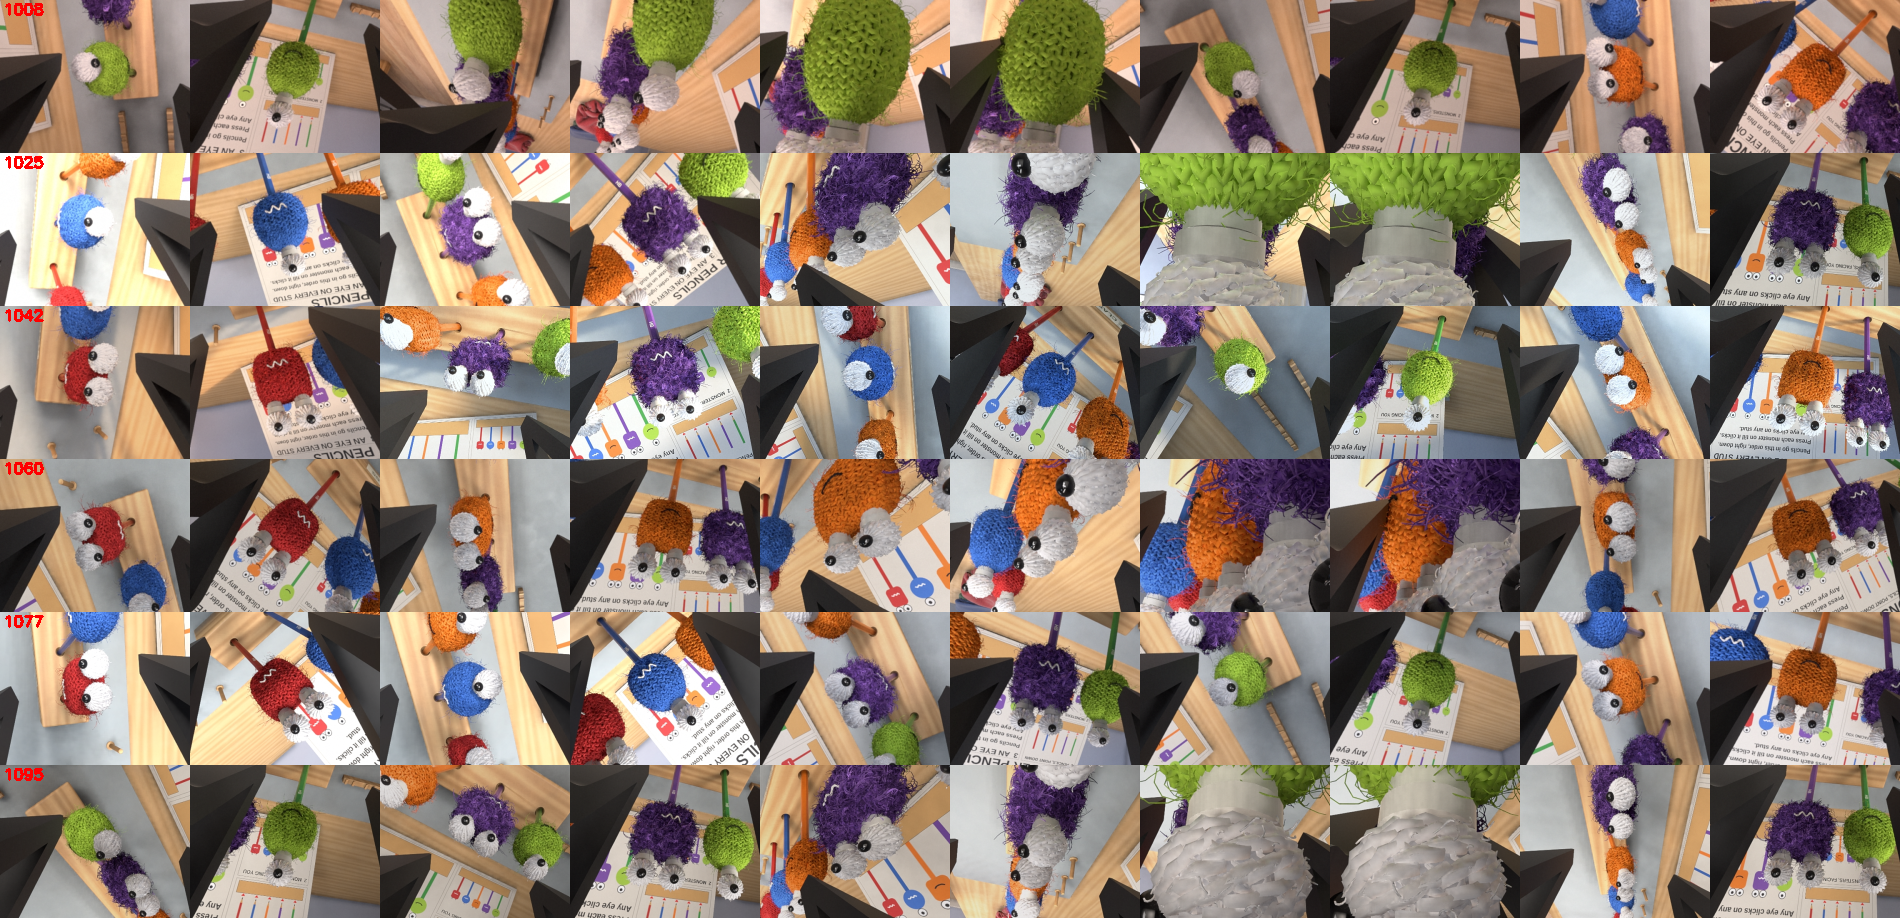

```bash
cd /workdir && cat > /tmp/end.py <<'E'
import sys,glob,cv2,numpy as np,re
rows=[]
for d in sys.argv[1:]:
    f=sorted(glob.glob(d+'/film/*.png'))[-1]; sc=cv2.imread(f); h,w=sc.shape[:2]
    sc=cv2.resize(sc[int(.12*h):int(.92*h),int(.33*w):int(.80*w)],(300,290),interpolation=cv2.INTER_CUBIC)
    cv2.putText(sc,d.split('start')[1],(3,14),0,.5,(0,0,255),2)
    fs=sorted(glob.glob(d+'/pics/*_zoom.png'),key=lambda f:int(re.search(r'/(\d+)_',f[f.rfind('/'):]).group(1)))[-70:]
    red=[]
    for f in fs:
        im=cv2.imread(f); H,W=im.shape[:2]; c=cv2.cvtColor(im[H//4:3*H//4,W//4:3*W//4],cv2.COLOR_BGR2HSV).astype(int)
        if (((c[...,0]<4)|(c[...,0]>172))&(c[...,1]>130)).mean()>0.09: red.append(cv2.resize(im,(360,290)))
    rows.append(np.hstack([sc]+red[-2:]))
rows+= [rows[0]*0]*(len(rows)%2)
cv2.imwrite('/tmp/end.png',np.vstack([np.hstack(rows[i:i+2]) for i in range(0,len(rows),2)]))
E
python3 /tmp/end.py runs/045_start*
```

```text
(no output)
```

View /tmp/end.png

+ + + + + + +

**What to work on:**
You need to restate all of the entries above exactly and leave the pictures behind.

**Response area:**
```bash
cd /workdir && cat > /tmp/end.py <<'E'
import sys,glob,cv2,numpy as np,re
rows=[]
for d in sys.argv[1:]:
    f=sorted(glob.glob(d+'/film/*.png'))[-1]; sc=cv2.imread(f); h,w=sc.shape[:2]
    sc=cv2.resize(sc[int(.12*h):int(.92*h),int(.33*w):int(.80*w)],(300,290),interpolation=cv2.INTER_CUBIC)
    cv2.putText(sc,d.split('start')[1],(3,14),0,.5,(0,0,255),2)
    fs=sorted(glob.glob(d+'/pics/*_zoom.png'),key=lambda f:int(re.search(r'/(\d+)_',f[f.rfind('/'):]).group(1)))[-70:]
    red=[]
    for f in fs:
        im=cv2.imread(f); H,W=im.shape[:2]; c=cv2.cvtColor(im[H//4:3*H//4,W//4:3*W//4],cv2.COLOR_BGR2HSV).astype(int)
        if (((c[...,0]<4)|(c[...,0]>172))&(c[...,1]>130)).mean()>0.09: red.append(cv2.resize(im,(360,290)))
    rows.append(np.hstack([sc]+red[-2:]))
rows+= [rows[0]*0]*(len(rows)%2)
cv2.imwrite('/tmp/end.png',np.vstack([np.hstack(rows[i:i+2]) for i in range(0,len(rows),2)]))
E
python3 /tmp/end.py runs/045_start*
```

```text
(no output)
```

View /tmp/end.png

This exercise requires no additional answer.